Presenters: Dan Soneson, Adolfo Carrillo Cabello and Gabriela Sweet from the CLA Language Center at the University of Minnesota

Leadership Challenges of and Opportunities for Today's Language Centers
Language Centers may vary in terms of their mission, size, scope and resources but they all face a common set of existential challenges in today’s academic environment. In this day of cloud computing, smart phone apps and wireless technologies, what role does a physical space play? Should language labs evolve into all-purpose university computer labs? How do language centers retain their uniqueness while at the same time increase their relevance in the larger institutional context? Given the incorporation of multimedia elements into course textbooks, should language centers continue in their efforts to motivate and train faculty to develop their own instructional technology interventions? In light of shrinking budgets, reduced staff and ubiquitous technologies, how do language centers remain relevant while also renewing and advancing their mission? The panelists represent different institutional sizes and control, public and private; the language centers they serve vary in mission, resources and scope.

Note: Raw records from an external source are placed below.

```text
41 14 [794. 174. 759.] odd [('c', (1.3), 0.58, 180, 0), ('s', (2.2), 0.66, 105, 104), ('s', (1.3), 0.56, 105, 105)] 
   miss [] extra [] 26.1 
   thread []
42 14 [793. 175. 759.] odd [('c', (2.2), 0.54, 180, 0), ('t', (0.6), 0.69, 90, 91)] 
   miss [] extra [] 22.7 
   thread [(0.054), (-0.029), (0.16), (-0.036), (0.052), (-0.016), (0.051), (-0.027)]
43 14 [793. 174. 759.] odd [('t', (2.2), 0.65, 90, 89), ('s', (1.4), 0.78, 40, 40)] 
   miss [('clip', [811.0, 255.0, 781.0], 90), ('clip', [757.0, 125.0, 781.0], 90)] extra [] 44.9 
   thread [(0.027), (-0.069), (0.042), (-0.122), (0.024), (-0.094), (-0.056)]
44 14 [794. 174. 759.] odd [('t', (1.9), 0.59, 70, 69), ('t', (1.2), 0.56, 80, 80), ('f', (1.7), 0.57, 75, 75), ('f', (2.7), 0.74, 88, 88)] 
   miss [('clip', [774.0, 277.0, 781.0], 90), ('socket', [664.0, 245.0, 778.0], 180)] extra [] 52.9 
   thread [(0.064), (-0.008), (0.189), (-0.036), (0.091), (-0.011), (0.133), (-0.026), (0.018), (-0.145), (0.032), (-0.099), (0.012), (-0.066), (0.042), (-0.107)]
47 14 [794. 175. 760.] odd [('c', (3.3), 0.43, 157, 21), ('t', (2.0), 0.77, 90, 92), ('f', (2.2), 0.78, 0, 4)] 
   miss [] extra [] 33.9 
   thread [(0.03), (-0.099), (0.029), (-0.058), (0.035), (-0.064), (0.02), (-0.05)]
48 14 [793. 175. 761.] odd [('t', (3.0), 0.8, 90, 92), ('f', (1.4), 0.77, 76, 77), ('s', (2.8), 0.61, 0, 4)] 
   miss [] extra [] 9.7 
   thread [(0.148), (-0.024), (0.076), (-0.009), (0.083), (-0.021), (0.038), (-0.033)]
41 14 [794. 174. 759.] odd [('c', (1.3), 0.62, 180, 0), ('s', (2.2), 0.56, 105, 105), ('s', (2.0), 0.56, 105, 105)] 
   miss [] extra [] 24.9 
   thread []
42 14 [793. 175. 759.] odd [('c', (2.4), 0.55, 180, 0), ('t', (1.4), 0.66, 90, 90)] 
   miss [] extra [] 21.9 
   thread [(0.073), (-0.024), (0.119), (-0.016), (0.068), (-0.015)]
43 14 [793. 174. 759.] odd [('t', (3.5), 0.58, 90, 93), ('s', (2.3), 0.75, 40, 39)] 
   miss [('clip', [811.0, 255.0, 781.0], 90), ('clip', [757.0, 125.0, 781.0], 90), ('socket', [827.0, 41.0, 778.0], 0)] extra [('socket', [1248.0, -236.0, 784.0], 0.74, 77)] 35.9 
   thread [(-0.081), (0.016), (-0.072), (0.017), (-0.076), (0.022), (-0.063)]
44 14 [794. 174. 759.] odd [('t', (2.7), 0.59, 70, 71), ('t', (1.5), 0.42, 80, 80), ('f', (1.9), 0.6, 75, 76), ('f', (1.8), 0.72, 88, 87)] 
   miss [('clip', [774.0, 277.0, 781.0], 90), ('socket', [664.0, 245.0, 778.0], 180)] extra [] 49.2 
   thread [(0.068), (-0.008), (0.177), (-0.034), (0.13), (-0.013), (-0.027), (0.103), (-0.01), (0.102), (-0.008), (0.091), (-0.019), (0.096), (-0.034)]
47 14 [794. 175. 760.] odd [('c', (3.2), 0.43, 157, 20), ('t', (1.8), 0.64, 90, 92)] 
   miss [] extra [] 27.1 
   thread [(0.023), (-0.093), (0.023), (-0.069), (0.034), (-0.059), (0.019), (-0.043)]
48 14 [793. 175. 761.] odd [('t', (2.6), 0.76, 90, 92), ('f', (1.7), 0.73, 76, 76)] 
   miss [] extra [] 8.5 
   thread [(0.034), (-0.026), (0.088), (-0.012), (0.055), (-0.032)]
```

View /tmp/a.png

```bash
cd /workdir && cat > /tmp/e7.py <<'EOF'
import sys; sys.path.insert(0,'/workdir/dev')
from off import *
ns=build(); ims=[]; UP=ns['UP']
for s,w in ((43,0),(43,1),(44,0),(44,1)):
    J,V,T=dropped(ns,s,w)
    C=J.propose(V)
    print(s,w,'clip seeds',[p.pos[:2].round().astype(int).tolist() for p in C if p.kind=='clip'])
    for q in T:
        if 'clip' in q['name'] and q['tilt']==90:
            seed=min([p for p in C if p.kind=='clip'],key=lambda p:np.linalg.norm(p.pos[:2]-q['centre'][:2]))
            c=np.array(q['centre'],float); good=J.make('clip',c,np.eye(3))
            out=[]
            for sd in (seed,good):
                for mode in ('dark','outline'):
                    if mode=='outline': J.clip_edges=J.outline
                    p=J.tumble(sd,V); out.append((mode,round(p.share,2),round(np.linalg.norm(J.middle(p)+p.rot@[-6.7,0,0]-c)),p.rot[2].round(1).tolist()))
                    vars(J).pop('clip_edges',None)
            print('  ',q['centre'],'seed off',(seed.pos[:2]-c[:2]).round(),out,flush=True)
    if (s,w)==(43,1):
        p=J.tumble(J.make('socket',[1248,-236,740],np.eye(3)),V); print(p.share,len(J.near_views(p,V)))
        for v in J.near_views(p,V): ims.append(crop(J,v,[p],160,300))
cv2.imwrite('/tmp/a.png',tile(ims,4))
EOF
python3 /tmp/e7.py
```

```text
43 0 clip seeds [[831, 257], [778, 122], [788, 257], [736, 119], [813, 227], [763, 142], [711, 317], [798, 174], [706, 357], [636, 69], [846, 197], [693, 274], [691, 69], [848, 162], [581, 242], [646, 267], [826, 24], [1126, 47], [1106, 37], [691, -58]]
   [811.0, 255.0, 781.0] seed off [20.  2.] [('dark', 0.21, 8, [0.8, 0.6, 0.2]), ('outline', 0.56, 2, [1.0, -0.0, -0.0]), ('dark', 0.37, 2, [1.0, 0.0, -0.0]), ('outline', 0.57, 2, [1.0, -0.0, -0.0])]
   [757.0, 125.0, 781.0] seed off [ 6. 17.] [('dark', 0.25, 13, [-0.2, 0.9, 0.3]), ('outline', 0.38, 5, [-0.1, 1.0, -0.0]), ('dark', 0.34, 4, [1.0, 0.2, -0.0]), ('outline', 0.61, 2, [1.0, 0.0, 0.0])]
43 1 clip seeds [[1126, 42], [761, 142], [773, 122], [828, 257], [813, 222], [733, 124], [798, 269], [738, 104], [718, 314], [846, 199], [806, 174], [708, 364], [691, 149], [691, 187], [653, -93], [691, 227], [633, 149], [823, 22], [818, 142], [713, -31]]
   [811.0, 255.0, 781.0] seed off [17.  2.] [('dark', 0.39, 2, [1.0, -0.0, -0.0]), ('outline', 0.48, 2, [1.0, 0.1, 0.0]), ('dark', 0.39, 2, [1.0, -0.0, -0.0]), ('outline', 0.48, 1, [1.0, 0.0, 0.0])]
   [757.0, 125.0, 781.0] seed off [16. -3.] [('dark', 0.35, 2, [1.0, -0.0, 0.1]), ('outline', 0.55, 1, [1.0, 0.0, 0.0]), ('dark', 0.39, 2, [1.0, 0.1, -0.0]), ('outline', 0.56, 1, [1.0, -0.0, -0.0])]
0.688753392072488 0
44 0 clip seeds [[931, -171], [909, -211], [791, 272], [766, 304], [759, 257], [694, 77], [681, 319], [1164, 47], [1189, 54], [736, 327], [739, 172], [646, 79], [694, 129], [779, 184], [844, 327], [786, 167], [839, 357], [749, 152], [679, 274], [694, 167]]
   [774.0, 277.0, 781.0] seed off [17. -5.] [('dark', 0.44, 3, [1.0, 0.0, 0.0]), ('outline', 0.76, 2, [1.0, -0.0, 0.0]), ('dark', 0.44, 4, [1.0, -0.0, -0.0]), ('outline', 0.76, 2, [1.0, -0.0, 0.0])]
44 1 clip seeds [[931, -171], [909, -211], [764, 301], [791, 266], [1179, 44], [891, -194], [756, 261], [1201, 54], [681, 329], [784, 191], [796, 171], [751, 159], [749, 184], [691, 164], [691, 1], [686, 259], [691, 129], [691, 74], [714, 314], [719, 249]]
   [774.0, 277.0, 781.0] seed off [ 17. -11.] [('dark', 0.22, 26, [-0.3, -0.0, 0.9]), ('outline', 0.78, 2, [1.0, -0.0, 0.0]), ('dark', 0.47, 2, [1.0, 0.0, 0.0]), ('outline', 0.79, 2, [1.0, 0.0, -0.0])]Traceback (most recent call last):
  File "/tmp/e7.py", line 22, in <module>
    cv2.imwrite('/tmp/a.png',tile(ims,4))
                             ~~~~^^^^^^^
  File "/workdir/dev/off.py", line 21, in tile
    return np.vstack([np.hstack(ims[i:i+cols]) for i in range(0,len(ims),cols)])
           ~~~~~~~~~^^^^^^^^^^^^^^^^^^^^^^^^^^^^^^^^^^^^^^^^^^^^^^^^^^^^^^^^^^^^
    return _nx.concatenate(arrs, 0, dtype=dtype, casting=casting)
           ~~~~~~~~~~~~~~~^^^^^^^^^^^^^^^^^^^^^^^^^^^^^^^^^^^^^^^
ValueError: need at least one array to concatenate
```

In this panel presentation we will discuss the unique challenges and threats that we each face in our individual context, as well as shared approaches for addressing the most pressing issues that apply across institutional settings. We hope to highlight strategies we have found successful in dealing with various challenges, and will invite session participants to contribute to the conversation with the goal of establishing common ground that helps us all move forward. This session will be of interest to language center directors, faculty, and staff.

Presenters: Sangeetha Gopalakrishnan is the director of the Foreign Language Technology Center at Wayne State University (WSU). Carol Goss directs the Language Resource Center at Valparaiso University. Dan Soneson directs the CLA Language Center at the University of Minnesota.